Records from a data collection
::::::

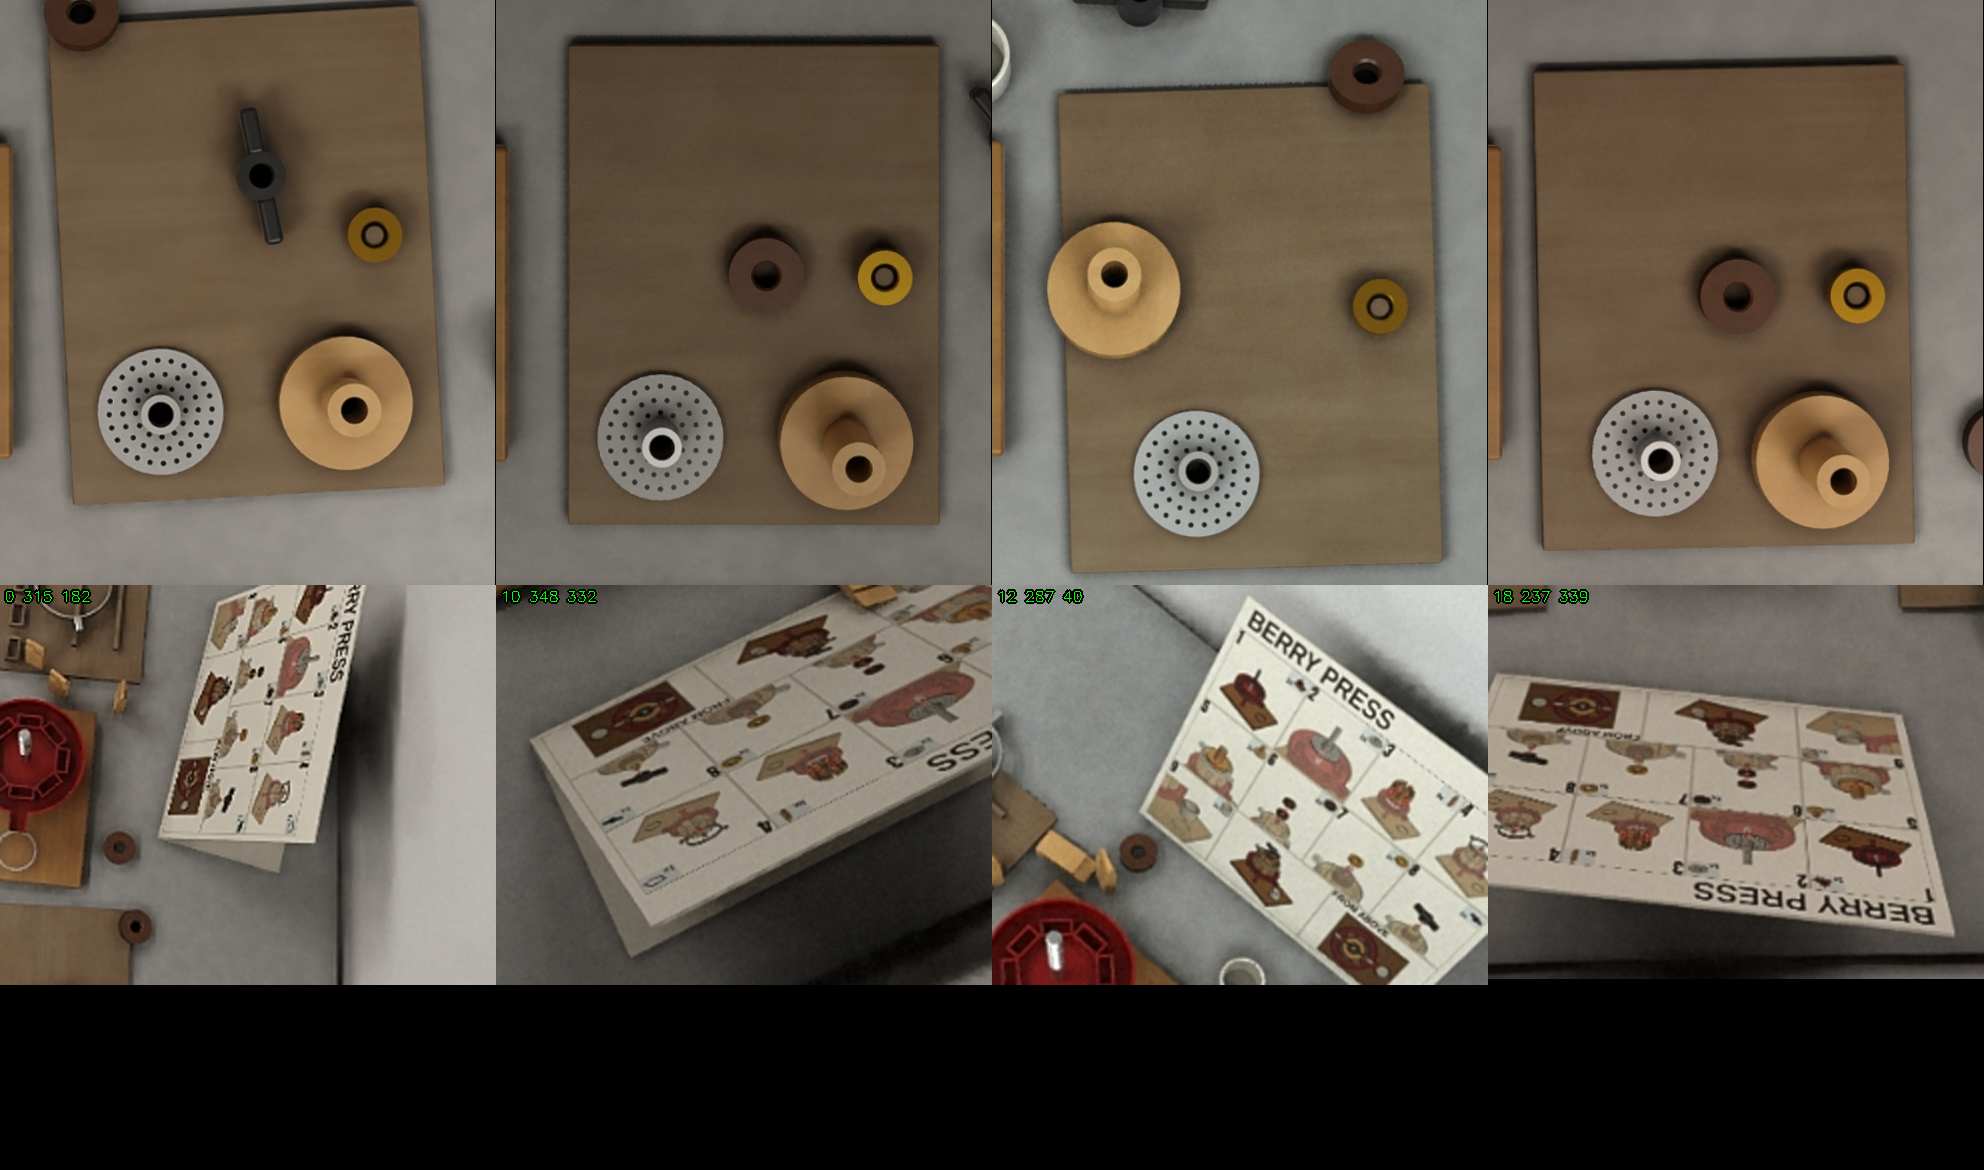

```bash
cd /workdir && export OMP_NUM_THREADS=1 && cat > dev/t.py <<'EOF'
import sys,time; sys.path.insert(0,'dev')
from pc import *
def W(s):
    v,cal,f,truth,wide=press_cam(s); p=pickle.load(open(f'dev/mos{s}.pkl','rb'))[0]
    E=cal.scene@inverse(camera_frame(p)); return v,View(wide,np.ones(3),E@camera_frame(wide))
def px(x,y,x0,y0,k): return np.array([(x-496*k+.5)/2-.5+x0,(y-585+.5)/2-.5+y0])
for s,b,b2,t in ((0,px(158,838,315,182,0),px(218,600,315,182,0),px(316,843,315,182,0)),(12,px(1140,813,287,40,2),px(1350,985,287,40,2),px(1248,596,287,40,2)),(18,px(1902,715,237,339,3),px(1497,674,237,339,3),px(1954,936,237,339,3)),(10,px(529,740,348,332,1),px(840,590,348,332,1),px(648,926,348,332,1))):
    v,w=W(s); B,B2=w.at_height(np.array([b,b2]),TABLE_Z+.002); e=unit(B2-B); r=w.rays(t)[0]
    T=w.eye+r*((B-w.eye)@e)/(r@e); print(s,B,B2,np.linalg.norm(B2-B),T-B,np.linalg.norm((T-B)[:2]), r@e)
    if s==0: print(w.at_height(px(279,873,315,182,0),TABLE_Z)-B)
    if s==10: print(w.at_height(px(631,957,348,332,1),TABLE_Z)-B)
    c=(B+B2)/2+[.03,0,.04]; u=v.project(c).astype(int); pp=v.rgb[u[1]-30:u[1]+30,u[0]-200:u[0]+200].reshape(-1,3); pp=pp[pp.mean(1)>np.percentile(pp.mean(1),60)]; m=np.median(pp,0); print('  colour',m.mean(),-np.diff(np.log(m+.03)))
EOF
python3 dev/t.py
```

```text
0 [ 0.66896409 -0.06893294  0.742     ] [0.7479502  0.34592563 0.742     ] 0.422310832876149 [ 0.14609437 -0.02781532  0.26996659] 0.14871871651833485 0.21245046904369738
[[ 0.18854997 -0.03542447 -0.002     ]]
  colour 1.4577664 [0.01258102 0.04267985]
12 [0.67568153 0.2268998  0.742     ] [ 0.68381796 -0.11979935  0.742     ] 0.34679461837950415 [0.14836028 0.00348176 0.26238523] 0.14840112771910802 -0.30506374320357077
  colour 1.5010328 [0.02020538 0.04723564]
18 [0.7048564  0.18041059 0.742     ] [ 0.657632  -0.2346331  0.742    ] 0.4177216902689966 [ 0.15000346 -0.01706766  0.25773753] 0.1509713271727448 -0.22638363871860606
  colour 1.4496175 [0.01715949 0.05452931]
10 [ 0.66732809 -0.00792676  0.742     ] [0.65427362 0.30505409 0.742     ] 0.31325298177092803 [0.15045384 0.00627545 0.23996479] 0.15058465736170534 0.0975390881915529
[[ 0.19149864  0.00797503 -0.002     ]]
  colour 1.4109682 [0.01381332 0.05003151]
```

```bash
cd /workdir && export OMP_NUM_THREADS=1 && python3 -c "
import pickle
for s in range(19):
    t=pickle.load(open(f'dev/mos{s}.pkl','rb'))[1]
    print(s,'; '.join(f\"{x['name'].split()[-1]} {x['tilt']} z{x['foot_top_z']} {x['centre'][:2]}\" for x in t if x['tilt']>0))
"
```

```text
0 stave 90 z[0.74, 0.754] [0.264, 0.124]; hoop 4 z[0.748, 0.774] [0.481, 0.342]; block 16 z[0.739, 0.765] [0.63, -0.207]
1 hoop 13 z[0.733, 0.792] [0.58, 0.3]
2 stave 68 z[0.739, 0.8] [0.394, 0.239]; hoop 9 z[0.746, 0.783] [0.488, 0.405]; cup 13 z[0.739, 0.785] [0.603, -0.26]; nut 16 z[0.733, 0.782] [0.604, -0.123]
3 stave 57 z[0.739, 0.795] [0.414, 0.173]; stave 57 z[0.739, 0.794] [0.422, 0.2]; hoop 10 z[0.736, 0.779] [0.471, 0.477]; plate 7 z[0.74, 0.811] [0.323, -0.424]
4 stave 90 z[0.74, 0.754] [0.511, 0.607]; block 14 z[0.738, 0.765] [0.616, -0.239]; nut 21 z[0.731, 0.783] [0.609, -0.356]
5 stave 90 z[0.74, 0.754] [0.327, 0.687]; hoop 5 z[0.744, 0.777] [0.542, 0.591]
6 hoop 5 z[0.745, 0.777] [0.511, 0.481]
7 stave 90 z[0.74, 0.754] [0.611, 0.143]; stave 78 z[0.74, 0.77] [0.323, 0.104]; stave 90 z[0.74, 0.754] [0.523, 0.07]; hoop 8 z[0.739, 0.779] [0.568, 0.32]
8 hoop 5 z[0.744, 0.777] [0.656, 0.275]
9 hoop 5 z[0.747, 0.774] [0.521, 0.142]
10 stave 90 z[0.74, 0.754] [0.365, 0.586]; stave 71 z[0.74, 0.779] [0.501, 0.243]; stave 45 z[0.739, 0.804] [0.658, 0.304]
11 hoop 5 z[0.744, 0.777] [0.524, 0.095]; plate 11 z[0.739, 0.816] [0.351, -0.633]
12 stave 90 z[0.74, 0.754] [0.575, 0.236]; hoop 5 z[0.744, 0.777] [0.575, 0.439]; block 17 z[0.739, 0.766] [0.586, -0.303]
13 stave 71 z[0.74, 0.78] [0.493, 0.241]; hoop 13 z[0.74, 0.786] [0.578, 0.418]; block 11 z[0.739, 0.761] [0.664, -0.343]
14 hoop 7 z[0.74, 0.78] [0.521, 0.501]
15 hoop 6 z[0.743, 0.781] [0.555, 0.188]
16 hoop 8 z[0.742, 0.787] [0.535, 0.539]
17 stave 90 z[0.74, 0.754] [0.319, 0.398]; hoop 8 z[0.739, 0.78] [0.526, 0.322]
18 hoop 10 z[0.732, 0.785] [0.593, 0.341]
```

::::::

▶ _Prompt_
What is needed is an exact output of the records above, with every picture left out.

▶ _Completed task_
```bash
cd /workdir && export OMP_NUM_THREADS=1 && cat > dev/t.py <<'EOF'
import sys,time; sys.path.insert(0,'dev')
from pc import *
def W(s):
    v,cal,f,truth,wide=press_cam(s); p=pickle.load(open(f'dev/mos{s}.pkl','rb'))[0]
    E=cal.scene@inverse(camera_frame(p)); return v,View(wide,np.ones(3),E@camera_frame(wide))
def px(x,y,x0,y0,k): return np.array([(x-496*k+.5)/2-.5+x0,(y-585+.5)/2-.5+y0])
for s,b,b2,t in ((0,px(158,838,315,182,0),px(218,600,315,182,0),px(316,843,315,182,0)),(12,px(1140,813,287,40,2),px(1350,985,287,40,2),px(1248,596,287,40,2)),(18,px(1902,715,237,339,3),px(1497,674,237,339,3),px(1954,936,237,339,3)),(10,px(529,740,348,332,1),px(840,590,348,332,1),px(648,926,348,332,1))):
    v,w=W(s); B,B2=w.at_height(np.array([b,b2]),TABLE_Z+.002); e=unit(B2-B); r=w.rays(t)[0]
    T=w.eye+r*((B-w.eye)@e)/(r@e); print(s,B,B2,np.linalg.norm(B2-B),T-B,np.linalg.norm((T-B)[:2]), r@e)
    if s==0: print(w.at_height(px(279,873,315,182,0),TABLE_Z)-B)
    if s==10: print(w.at_height(px(631,957,348,332,1),TABLE_Z)-B)
    c=(B+B2)/2+[.03,0,.04]; u=v.project(c).astype(int); pp=v.rgb[u[1]-30:u[1]+30,u[0]-200:u[0]+200].reshape(-1,3); pp=pp[pp.mean(1)>np.percentile(pp.mean(1),60)]; m=np.median(pp,0); print('  colour',m.mean(),-np.diff(np.log(m+.03)))
EOF
python3 dev/t.py
```

```text
0 [ 0.66896409 -0.06893294  0.742     ] [0.7479502  0.34592563 0.742     ] 0.422310832876149 [ 0.14609437 -0.02781532  0.26996659] 0.14871871651833485 0.21245046904369738
[[ 0.18854997 -0.03542447 -0.002     ]]
  colour 1.4577664 [0.01258102 0.04267985]
12 [0.67568153 0.2268998  0.742     ] [ 0.68381796 -0.11979935  0.742     ] 0.34679461837950415 [0.14836028 0.00348176 0.26238523] 0.14840112771910802 -0.30506374320357077
  colour 1.5010328 [0.02020538 0.04723564]
18 [0.7048564  0.18041059 0.742     ] [ 0.657632  -0.2346331  0.742    ] 0.4177216902689966 [ 0.15000346 -0.01706766  0.25773753] 0.1509713271727448 -0.22638363871860606
  colour 1.4496175 [0.01715949 0.05452931]
10 [ 0.66732809 -0.00792676  0.742     ] [0.65427362 0.30505409 0.742     ] 0.31325298177092803 [0.15045384 0.00627545 0.23996479] 0.15058465736170534 0.0975390881915529
[[ 0.19149864  0.00797503 -0.002     ]]
  colour 1.4109682 [0.01381332 0.05003151]
```

```bash
cd /workdir && export OMP_NUM_THREADS=1 && python3 -c "
import pickle
for s in range(19):
    t=pickle.load(open(f'dev/mos{s}.pkl','rb'))[1]
    print(s,'; '.join(f\"{x['name'].split()[-1]} {x['tilt']} z{x['foot_top_z']} {x['centre'][:2]}\" for x in t if x['tilt']>0))
"
```

```text
0 stave 90 z[0.74, 0.754] [0.264, 0.124]; hoop 4 z[0.748, 0.774] [0.481, 0.342]; block 16 z[0.739, 0.765] [0.63, -0.207]
1 hoop 13 z[0.733, 0.792] [0.58, 0.3]
2 stave 68 z[0.739, 0.8] [0.394, 0.239]; hoop 9 z[0.746, 0.783] [0.488, 0.405]; cup 13 z[0.739, 0.785] [0.603, -0.26]; nut 16 z[0.733, 0.782] [0.604, -0.123]
3 stave 57 z[0.739, 0.795] [0.414, 0.173]; stave 57 z[0.739, 0.794] [0.422, 0.2]; hoop 10 z[0.736, 0.779] [0.471, 0.477]; plate 7 z[0.74, 0.811] [0.323, -0.424]
4 stave 90 z[0.74, 0.754] [0.511, 0.607]; block 14 z[0.738, 0.765] [0.616, -0.239]; nut 21 z[0.731, 0.783] [0.609, -0.356]
5 stave 90 z[0.74, 0.754] [0.327, 0.687]; hoop 5 z[0.744, 0.777] [0.542, 0.591]
6 hoop 5 z[0.745, 0.777] [0.511, 0.481]
7 stave 90 z[0.74, 0.754] [0.611, 0.143]; stave 78 z[0.74, 0.77] [0.323, 0.104]; stave 90 z[0.74, 0.754] [0.523, 0.07]; hoop 8 z[0.739, 0.779] [0.568, 0.32]
8 hoop 5 z[0.744, 0.777] [0.656, 0.275]
9 hoop 5 z[0.747, 0.774] [0.521, 0.142]
10 stave 90 z[0.74, 0.754] [0.365, 0.586]; stave 71 z[0.74, 0.779] [0.501, 0.243]; stave 45 z[0.739, 0.804] [0.658, 0.304]
11 hoop 5 z[0.744, 0.777] [0.524, 0.095]; plate 11 z[0.739, 0.816] [0.351, -0.633]
12 stave 90 z[0.74, 0.754] [0.575, 0.236]; hoop 5 z[0.744, 0.777] [0.575, 0.439]; block 17 z[0.739, 0.766] [0.586, -0.303]
13 stave 71 z[0.74, 0.78] [0.493, 0.241]; hoop 13 z[0.74, 0.786] [0.578, 0.418]; block 11 z[0.739, 0.761] [0.664, -0.343]
14 hoop 7 z[0.74, 0.78] [0.521, 0.501]
15 hoop 6 z[0.743, 0.781] [0.555, 0.188]
16 hoop 8 z[0.742, 0.787] [0.535, 0.539]
17 stave 90 z[0.74, 0.754] [0.319, 0.398]; hoop 8 z[0.739, 0.78] [0.526, 0.322]
18 hoop 10 z[0.732, 0.785] [0.593, 0.341]
```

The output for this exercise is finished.